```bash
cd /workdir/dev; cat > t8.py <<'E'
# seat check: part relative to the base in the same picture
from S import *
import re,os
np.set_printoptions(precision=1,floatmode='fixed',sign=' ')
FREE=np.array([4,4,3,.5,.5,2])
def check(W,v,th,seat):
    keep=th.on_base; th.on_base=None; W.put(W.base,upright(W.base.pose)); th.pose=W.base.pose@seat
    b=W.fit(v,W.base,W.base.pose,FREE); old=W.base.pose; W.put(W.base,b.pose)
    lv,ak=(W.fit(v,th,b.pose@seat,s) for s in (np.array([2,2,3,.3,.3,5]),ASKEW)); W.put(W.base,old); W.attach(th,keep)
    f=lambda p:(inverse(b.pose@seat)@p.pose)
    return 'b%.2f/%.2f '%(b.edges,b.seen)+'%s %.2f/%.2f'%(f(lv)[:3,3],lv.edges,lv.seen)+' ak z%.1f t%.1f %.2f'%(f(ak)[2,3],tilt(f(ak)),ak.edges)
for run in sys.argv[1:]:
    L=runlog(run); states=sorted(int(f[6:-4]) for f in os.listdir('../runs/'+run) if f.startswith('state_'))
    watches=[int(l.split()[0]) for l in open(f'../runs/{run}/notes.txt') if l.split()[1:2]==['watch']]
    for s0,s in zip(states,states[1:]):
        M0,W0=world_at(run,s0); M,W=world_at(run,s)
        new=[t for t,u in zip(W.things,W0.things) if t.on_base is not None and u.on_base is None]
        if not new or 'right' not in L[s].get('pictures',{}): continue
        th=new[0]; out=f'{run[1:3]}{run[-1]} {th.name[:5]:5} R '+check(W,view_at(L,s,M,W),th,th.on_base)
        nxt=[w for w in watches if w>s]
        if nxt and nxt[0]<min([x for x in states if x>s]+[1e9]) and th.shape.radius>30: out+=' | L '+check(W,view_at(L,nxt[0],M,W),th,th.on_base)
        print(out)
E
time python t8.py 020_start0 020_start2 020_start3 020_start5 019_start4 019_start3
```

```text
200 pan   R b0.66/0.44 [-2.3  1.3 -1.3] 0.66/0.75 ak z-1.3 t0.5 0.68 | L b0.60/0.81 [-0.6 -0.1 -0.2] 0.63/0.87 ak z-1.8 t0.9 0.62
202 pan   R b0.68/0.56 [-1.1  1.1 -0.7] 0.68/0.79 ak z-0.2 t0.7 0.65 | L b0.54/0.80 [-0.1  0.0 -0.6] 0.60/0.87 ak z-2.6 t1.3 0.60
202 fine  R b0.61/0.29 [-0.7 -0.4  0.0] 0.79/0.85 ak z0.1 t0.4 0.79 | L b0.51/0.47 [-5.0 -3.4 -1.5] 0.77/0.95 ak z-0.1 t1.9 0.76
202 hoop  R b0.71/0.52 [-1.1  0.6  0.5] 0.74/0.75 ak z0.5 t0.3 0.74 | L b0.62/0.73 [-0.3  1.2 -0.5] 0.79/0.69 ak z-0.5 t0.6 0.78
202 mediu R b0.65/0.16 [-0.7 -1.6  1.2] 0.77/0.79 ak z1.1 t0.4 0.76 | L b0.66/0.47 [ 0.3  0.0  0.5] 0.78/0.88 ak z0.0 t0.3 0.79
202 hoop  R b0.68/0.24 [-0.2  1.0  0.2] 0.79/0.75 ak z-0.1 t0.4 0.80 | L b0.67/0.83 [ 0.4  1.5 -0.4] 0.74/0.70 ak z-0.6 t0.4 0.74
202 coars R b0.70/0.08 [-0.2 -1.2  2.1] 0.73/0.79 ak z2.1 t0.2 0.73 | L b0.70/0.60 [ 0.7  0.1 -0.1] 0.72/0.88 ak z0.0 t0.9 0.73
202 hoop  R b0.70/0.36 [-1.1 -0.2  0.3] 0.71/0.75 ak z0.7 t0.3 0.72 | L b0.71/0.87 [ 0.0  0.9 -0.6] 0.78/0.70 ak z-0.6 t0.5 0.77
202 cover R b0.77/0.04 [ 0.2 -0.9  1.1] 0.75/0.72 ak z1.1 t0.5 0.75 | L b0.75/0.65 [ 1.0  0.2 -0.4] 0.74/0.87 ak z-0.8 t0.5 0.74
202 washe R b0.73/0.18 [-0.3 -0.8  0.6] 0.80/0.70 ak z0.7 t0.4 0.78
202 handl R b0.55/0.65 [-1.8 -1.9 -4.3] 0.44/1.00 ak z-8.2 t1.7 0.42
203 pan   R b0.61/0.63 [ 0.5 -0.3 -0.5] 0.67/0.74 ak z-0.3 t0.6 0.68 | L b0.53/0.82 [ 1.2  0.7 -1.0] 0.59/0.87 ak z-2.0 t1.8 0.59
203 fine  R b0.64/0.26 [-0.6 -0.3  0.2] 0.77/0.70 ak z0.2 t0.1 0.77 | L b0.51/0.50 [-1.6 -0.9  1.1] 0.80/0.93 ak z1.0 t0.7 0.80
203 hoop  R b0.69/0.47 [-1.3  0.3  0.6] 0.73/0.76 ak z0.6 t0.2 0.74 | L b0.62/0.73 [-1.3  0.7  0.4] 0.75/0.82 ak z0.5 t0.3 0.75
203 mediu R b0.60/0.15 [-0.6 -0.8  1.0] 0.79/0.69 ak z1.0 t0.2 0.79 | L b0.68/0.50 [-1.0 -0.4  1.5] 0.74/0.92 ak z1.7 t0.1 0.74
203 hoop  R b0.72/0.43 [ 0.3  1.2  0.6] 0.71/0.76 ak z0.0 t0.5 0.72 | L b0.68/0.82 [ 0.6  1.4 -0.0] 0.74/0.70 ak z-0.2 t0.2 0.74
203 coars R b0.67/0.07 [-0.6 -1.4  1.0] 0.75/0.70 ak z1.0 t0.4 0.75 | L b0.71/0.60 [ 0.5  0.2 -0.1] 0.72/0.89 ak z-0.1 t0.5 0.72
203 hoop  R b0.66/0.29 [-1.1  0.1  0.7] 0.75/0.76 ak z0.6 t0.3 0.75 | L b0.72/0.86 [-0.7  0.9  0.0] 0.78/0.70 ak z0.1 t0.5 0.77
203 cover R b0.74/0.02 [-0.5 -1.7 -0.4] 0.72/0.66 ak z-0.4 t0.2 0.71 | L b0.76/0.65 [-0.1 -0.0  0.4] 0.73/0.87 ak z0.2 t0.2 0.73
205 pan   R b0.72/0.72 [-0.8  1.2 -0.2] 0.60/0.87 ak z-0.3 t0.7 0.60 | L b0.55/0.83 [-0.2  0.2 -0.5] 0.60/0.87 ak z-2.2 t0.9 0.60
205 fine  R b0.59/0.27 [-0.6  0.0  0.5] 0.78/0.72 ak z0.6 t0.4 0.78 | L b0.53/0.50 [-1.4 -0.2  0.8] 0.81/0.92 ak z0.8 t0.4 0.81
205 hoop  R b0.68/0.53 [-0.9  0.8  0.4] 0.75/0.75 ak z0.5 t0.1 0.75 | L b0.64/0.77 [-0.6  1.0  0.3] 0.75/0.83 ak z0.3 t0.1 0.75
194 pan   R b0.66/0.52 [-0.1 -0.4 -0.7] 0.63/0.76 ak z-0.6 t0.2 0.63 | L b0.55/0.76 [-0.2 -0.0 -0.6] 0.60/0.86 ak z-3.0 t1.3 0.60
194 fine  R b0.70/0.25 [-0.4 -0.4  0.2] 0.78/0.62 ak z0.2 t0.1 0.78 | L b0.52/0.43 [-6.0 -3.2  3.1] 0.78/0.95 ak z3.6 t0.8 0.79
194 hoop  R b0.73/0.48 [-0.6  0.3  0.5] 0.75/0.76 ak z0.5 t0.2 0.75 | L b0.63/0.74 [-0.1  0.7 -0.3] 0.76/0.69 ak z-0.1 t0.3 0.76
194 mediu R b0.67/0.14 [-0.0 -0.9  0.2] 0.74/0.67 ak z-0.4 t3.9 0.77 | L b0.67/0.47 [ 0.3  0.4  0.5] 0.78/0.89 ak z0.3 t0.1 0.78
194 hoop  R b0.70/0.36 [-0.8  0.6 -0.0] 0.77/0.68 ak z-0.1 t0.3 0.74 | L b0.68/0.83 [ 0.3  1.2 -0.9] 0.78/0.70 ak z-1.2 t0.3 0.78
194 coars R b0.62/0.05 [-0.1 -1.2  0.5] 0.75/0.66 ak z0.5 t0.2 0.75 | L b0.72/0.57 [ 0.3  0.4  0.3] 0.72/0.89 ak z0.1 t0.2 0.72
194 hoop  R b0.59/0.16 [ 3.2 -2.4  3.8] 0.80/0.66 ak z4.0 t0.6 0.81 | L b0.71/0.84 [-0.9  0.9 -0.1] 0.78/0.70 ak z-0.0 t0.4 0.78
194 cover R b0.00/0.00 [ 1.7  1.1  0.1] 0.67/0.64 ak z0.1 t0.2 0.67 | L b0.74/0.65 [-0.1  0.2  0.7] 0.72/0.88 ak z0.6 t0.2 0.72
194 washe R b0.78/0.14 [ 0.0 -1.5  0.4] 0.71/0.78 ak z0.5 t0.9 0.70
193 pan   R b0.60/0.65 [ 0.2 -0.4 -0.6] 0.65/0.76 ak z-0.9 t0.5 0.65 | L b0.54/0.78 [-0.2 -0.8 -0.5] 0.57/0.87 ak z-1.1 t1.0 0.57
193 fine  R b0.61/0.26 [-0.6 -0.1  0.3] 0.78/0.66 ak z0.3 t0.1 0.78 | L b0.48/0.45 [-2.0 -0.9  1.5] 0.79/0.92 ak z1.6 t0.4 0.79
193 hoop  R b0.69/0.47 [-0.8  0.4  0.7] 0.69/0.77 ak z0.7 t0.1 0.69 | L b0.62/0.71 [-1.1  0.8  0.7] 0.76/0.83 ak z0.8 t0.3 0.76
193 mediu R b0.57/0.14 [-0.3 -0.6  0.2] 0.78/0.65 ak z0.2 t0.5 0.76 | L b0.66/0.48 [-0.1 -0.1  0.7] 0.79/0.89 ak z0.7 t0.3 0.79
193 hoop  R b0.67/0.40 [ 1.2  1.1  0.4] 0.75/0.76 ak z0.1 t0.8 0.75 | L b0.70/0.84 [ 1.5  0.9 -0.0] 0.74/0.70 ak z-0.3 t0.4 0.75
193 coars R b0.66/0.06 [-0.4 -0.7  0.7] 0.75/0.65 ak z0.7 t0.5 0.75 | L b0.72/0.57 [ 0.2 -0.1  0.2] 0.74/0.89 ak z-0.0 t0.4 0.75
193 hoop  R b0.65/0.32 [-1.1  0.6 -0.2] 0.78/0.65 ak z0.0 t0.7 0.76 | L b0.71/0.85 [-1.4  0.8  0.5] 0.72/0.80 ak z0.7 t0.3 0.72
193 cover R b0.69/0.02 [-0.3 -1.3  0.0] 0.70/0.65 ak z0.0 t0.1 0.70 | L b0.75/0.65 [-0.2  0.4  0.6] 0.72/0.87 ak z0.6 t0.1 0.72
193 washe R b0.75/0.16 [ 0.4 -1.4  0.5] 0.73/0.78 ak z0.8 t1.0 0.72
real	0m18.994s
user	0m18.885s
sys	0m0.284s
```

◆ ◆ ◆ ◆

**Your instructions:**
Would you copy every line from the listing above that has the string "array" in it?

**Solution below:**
FREE=np.array([4,4,3,.5,.5,2])
    lv,ak=(W.fit(v,th,b.pose@seat,s) for s in (np.array([2,2,3,.3,.3,5]),ASKEW)); W.put(W.base,old); W.attach(th,keep)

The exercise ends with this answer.